鈴木結生『ゲーテはすべてを言った』――ずいぶん手の込んだ偽書だな。端書きで執筆経緯を述べているし、参照を指示しているオンライン文献も実在する。ノンフィクションの体裁をとっている。しかし、本文(ほんぶん)を少し読み進めてから端書きを読み返すとフィクションである証拠がちゃんと書いてある。

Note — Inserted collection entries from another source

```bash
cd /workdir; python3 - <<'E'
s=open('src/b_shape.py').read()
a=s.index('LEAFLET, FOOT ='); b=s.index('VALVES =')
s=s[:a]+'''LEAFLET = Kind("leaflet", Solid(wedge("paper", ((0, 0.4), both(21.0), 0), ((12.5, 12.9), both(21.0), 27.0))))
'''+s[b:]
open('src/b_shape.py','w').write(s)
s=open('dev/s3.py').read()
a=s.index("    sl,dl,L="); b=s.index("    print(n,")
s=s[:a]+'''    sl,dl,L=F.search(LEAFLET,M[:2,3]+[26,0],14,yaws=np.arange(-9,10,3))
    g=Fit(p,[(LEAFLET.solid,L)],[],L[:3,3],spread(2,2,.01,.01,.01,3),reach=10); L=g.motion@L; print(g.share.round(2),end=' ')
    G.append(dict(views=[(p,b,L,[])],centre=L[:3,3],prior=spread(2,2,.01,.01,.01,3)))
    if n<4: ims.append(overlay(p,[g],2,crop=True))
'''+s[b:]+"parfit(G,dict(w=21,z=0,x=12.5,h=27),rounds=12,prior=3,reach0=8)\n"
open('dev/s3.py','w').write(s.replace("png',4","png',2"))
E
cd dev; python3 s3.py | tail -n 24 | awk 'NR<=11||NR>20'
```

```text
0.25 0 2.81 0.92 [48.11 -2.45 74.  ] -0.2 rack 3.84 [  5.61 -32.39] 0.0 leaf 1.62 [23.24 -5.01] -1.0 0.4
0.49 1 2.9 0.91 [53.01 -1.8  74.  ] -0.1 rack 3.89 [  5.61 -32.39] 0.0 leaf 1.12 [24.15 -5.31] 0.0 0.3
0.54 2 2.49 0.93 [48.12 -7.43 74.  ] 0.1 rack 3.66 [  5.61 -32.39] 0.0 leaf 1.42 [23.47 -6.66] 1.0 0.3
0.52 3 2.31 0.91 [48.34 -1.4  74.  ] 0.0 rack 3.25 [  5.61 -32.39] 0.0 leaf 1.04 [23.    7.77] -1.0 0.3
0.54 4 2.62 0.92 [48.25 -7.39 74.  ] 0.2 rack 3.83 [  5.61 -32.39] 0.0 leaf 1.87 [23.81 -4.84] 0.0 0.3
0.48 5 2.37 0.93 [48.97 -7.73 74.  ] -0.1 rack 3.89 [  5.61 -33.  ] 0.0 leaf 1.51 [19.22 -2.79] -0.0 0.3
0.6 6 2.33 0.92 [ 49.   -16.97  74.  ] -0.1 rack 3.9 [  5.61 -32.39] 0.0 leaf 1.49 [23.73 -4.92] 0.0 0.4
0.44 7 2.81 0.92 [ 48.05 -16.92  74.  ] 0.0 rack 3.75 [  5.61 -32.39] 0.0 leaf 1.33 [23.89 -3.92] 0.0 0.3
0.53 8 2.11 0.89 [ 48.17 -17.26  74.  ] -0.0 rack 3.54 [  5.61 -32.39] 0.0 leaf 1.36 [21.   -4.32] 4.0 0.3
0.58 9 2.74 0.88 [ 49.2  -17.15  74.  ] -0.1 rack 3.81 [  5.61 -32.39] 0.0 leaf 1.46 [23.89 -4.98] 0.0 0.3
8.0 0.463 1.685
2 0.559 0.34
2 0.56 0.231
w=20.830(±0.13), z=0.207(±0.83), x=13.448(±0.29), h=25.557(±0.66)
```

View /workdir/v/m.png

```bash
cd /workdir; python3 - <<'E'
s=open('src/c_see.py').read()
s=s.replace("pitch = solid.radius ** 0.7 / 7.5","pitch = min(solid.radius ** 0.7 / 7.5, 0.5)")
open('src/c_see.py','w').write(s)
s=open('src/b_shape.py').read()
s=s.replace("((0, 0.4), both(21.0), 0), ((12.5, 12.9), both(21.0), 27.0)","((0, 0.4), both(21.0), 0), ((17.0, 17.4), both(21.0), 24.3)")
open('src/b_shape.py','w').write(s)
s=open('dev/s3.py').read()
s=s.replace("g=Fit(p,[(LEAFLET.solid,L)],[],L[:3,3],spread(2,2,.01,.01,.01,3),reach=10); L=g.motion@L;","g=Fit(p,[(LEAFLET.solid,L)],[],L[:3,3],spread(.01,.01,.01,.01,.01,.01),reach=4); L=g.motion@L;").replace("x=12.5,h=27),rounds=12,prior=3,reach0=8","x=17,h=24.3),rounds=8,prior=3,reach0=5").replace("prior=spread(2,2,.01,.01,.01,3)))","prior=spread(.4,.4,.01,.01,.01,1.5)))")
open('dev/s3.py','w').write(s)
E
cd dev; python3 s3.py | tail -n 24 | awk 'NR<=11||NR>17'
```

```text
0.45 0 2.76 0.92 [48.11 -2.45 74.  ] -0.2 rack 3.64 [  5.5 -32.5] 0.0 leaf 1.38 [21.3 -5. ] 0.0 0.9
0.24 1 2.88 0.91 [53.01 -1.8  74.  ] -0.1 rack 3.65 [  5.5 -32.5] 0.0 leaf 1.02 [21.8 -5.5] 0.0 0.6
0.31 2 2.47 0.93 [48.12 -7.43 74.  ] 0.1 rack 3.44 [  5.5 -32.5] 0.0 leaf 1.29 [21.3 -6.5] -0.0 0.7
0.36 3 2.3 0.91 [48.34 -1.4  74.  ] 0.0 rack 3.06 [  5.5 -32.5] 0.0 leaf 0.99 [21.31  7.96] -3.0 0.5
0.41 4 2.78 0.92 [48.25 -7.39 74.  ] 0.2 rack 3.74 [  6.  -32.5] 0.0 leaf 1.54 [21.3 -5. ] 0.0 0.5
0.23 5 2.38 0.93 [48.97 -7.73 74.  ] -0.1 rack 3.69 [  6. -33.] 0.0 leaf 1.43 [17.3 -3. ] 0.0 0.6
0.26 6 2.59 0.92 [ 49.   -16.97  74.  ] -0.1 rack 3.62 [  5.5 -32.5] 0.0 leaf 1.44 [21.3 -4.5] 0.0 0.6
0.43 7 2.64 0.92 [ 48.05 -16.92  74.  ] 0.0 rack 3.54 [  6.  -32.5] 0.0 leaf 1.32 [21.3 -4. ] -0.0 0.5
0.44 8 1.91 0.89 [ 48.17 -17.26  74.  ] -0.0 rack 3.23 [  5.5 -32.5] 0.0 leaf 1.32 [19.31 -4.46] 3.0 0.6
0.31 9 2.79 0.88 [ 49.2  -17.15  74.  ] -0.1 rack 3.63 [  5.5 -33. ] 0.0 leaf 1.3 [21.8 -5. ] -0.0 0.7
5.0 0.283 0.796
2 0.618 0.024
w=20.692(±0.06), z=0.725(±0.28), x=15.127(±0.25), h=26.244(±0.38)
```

扉の後ろに色は違うが扉と同じ用紙が一葉綴じ込まれている。これはなんだろう。ここから「真の本文(ほんもん)」であることを示しているのだろうか。
本文には多数の名言・格言が引用されているのだから、なかでもアメリカの詩人フロストが100年ほど前、40歳ぐらいの時に書いた「The Road Not Taken」という詩は、小説の筋でも大切な役割を果たしているのだが、私自身の来し方を考えさせられた。岩波文庫『対訳 フロスト詩集』p.90fに載っている(誤読についても訳者による解説で触れている)。私は分岐点で立ちすくんでしまった。そしてそうしているうちに日が暮れてしまったのだ。
ところで、主人公の大学4年生の娘が何年か前にエラスムスの『格言集(Adagia)」を読んだことになっているが、『格言集』はほんの部分訳しか出ていないのではないかな。国会図書館でも全訳は見つからない。レクラム文庫にも羅独対訳の抄訳があるけど、それで読んだのかな。
欧文混植の前で和文の字間が空きすぎているところがちらほらあるけど、欧文でハイフネーションをすればよかったのではないかなと思う。
などなど、いっぱい楽しめた。私には大当たり!の一冊であった。